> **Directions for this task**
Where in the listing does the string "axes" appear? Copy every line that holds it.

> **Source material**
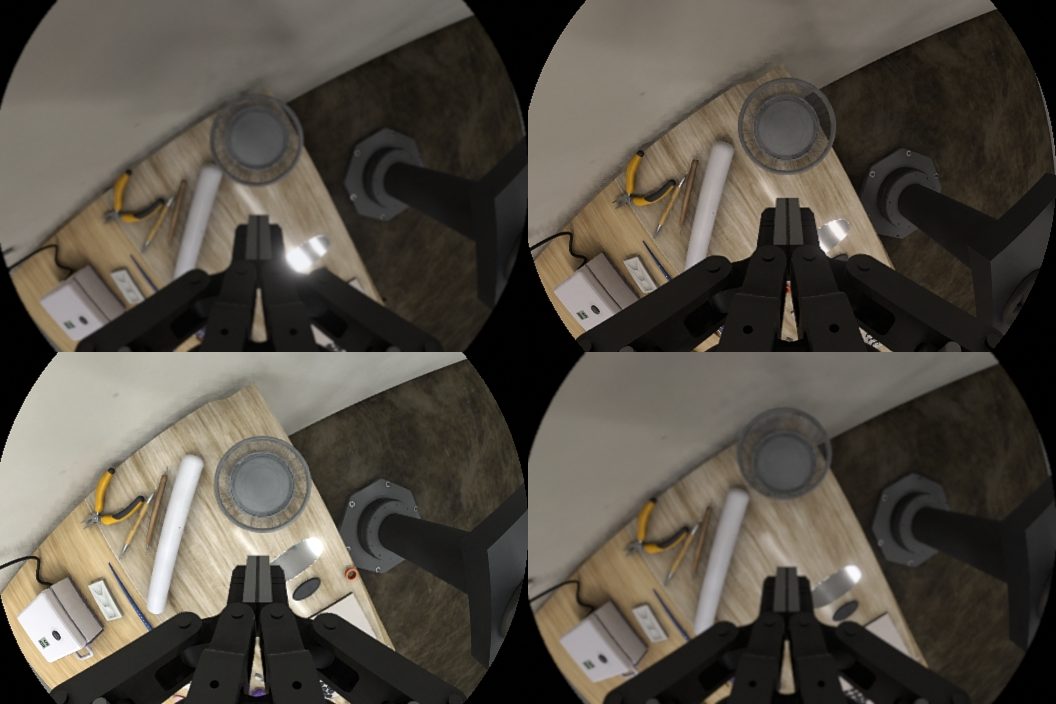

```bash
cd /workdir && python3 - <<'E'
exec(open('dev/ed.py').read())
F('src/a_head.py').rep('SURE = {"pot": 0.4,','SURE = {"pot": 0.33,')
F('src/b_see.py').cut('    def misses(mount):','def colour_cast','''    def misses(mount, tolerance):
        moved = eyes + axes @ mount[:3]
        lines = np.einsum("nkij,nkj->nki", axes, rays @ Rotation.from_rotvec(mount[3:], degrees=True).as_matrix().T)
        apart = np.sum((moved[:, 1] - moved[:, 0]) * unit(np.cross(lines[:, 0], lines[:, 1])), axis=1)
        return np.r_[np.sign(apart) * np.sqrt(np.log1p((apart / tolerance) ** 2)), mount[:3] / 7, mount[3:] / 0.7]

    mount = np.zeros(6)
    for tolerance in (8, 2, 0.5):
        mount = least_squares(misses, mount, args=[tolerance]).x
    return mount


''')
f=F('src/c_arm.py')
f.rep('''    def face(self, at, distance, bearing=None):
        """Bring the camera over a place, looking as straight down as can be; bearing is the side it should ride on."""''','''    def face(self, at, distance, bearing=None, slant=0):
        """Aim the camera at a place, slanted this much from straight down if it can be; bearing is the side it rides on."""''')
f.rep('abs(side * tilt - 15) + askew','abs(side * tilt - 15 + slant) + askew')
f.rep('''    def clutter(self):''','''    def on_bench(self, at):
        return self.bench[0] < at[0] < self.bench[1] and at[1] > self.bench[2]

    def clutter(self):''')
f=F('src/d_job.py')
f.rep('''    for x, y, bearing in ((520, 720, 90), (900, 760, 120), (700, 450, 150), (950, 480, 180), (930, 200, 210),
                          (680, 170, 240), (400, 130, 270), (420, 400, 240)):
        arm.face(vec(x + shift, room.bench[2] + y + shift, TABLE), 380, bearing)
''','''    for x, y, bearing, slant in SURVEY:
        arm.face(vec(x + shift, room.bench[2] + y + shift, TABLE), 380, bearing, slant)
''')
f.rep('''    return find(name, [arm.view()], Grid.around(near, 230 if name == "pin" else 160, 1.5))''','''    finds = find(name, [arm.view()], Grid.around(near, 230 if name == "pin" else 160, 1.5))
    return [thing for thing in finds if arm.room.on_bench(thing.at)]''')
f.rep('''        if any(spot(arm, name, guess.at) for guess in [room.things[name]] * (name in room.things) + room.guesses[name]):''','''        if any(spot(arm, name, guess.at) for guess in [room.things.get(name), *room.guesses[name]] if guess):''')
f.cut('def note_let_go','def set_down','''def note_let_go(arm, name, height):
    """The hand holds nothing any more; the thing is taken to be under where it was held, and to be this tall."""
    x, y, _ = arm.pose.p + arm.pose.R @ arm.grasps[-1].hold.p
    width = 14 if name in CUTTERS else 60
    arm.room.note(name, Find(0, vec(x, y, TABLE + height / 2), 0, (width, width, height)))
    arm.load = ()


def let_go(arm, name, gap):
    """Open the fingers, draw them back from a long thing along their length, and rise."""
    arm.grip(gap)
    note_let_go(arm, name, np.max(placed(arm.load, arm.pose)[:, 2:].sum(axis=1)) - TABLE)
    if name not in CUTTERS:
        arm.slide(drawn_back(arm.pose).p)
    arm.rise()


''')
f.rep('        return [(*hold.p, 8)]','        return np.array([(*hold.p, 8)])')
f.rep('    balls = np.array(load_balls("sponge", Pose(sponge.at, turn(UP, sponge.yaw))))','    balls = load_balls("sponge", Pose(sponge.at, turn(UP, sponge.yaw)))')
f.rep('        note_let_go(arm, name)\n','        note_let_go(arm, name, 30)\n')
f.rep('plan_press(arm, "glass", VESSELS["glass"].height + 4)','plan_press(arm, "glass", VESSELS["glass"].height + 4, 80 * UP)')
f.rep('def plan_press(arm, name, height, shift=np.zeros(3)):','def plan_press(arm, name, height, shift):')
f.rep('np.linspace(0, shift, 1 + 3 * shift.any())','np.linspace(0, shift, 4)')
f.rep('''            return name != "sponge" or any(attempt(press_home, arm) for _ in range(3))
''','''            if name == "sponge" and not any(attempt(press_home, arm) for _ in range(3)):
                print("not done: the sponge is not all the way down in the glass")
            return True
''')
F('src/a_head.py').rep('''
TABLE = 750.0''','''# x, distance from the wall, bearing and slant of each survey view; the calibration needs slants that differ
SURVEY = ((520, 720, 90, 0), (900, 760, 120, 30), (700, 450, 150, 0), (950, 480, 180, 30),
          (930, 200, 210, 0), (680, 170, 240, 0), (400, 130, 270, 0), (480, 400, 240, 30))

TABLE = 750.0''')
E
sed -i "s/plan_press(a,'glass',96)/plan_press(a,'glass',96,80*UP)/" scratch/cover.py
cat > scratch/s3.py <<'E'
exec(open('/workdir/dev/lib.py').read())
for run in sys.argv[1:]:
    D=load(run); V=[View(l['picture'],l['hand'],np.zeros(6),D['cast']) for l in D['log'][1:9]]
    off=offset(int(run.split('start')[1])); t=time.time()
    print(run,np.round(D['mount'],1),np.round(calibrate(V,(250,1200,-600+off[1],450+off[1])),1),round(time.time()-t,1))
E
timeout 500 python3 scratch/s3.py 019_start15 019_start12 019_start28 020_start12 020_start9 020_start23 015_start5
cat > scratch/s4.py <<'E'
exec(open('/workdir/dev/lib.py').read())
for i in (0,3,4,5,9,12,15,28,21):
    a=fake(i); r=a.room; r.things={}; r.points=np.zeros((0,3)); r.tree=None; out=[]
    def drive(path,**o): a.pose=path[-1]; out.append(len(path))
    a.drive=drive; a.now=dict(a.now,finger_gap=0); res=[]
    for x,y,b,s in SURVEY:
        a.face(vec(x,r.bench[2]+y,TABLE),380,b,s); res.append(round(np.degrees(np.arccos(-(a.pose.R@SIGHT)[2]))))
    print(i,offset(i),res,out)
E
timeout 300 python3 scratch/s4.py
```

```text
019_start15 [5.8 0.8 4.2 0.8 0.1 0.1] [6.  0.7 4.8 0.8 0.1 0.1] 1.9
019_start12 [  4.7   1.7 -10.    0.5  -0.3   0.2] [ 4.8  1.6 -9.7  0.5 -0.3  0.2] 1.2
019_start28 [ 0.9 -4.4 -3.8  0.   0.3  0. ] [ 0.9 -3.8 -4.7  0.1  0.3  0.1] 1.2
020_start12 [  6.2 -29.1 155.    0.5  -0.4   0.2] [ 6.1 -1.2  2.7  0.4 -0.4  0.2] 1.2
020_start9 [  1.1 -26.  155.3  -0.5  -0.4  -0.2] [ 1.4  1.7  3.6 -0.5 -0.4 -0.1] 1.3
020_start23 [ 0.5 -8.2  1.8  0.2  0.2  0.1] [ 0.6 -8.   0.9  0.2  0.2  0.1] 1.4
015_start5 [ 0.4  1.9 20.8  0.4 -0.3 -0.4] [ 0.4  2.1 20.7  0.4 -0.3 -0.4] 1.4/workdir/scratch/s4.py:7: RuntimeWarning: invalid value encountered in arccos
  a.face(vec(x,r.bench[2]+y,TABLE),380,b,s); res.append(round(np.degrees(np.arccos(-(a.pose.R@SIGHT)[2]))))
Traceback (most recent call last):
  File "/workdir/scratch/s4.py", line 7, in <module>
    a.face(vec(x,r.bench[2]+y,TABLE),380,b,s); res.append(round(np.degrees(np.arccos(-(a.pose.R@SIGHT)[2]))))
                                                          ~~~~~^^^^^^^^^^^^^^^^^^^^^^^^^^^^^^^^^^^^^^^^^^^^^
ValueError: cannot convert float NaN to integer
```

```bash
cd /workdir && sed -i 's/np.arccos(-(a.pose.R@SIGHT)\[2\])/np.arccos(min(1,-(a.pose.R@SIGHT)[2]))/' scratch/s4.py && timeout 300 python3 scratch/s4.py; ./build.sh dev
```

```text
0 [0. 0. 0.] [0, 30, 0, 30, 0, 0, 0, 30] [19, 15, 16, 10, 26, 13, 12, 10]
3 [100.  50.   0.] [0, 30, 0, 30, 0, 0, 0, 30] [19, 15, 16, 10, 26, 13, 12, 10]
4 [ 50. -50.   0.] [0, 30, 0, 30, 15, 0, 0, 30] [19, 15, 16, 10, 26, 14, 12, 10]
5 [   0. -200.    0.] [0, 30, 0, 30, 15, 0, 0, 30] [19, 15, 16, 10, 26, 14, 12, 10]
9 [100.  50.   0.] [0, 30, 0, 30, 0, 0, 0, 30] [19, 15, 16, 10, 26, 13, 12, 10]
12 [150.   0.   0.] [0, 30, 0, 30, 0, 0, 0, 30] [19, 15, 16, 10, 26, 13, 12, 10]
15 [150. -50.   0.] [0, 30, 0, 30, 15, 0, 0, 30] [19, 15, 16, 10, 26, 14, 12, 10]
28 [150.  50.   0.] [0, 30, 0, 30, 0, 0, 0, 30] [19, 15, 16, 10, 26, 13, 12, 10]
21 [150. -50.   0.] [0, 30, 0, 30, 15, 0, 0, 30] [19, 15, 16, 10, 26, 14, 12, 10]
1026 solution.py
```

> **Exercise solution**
        moved = eyes + axes @ mount[:3]
        lines = np.einsum("nkij,nkj->nki", axes, rays @ Rotation.from_rotvec(mount[3:], degrees=True).as_matrix().T)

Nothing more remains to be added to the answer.